The “marketplace” of individuals and entities all seeking to maximize their share of the central-state swag doesn’t make a democracy.
A democratic republic is a government in which power flows from citizens to their elected representatives.
The American revolutionaries did not make a big distinction between republic and democracy, for in the context of the late 1700s, the dominant political structure was monarchy, and democracy meant the people have the final say via elections. As Gordon Wood explains in his seminal book The Radicalism of the American Revolution, the upper-class revolutionaries had their doubts about the rabble’s ability to pursue the common good above their own narrow self interests. This ability to focus on the public good rather than on one’s own financial interests was widely understood to be the make-or-break dynamic of a durable democracy: without a class of citizens who could set the public good above their own interests, democracy would fail and be replaced by a neofeudal system of patronage in which loyalties followed a hierarchy of self-serving privilege.
In other words, precisely what we have today in the USA.

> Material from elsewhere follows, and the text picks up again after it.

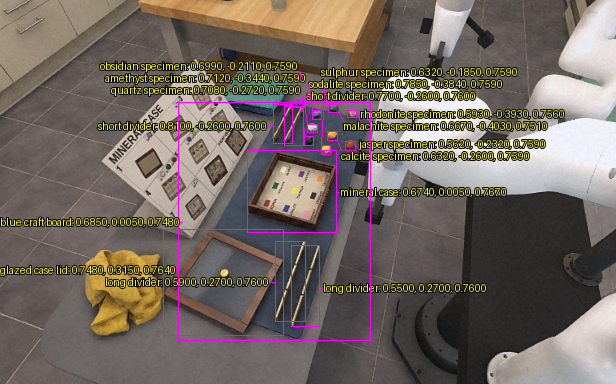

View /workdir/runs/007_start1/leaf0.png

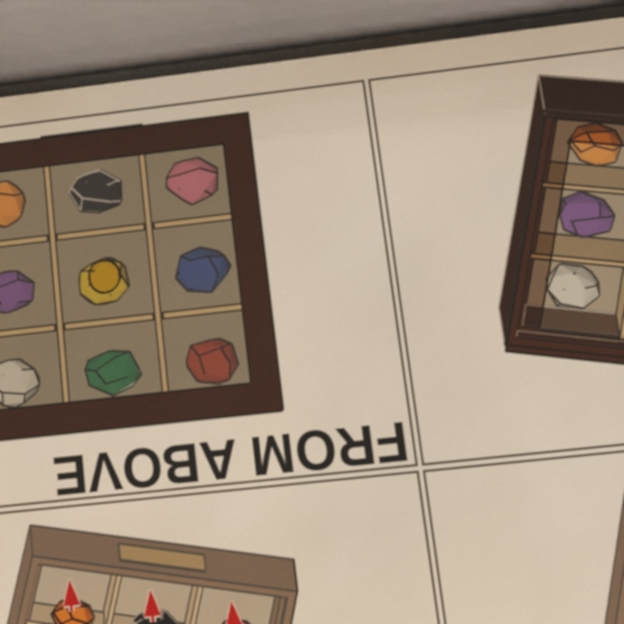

The revolutionary founders understood that only financially independent citizens had the wherewithal to put the public good above their own private interests. Those who were dependent on a powerful individual or organization would have no incentive to put the common good above their own share of the swag, and every incentive to support their patron (individual, corporation or government program) at the expense of the common good. How many citizens are truly financial independent in America today? How many don’t depend on a wealthy individual, corporation or government program for their livelihood and financial well-being? What incentives are present that would cause a dependent to vote against the narrow interests of their patronage? Very few if any.
The number of financially independent citizens is very low in a neofeudal economy dominated by centralized government, cartels, corporations and a super-wealthy financial nobility— the latter three (cartels, corporations and financial elites) being just as obsessed with maximizing their share of government swag (tax breaks, subsidies, sweetheart contracts, etc.) as any welfare dependent. As a result, politics in America has decayed into an endless free-for-all of parasitic elites and dependent constituencies squabbling over their share of the federal swag.
The public good is given lip service but everyone knows patronage and dependence are the dominant dynamics of our society and economy.How can an elected official who must spend half their time raising millions of dollars from corporations and wealthy elites have any real conception of the public good? How can voters who approve every “free” benefit and financial “right” that will flow to their account have any real measure of the public good? The “marketplace” of individuals and entities all seeking to maximize their share of the central-state swag doesn’t make a democracy. They are merely a rabble fighting over the bread and circuses issued by an empire that seeks to placate and distract a citizenry and commercial elite that has lost all sense of public good beyond “free” patronage. Time will reveal that nothing is truly free, including democracy and the public good.Those dependent on central state patronage will discover that centralization has entered diminishing returns on its way to dissolution and ruin.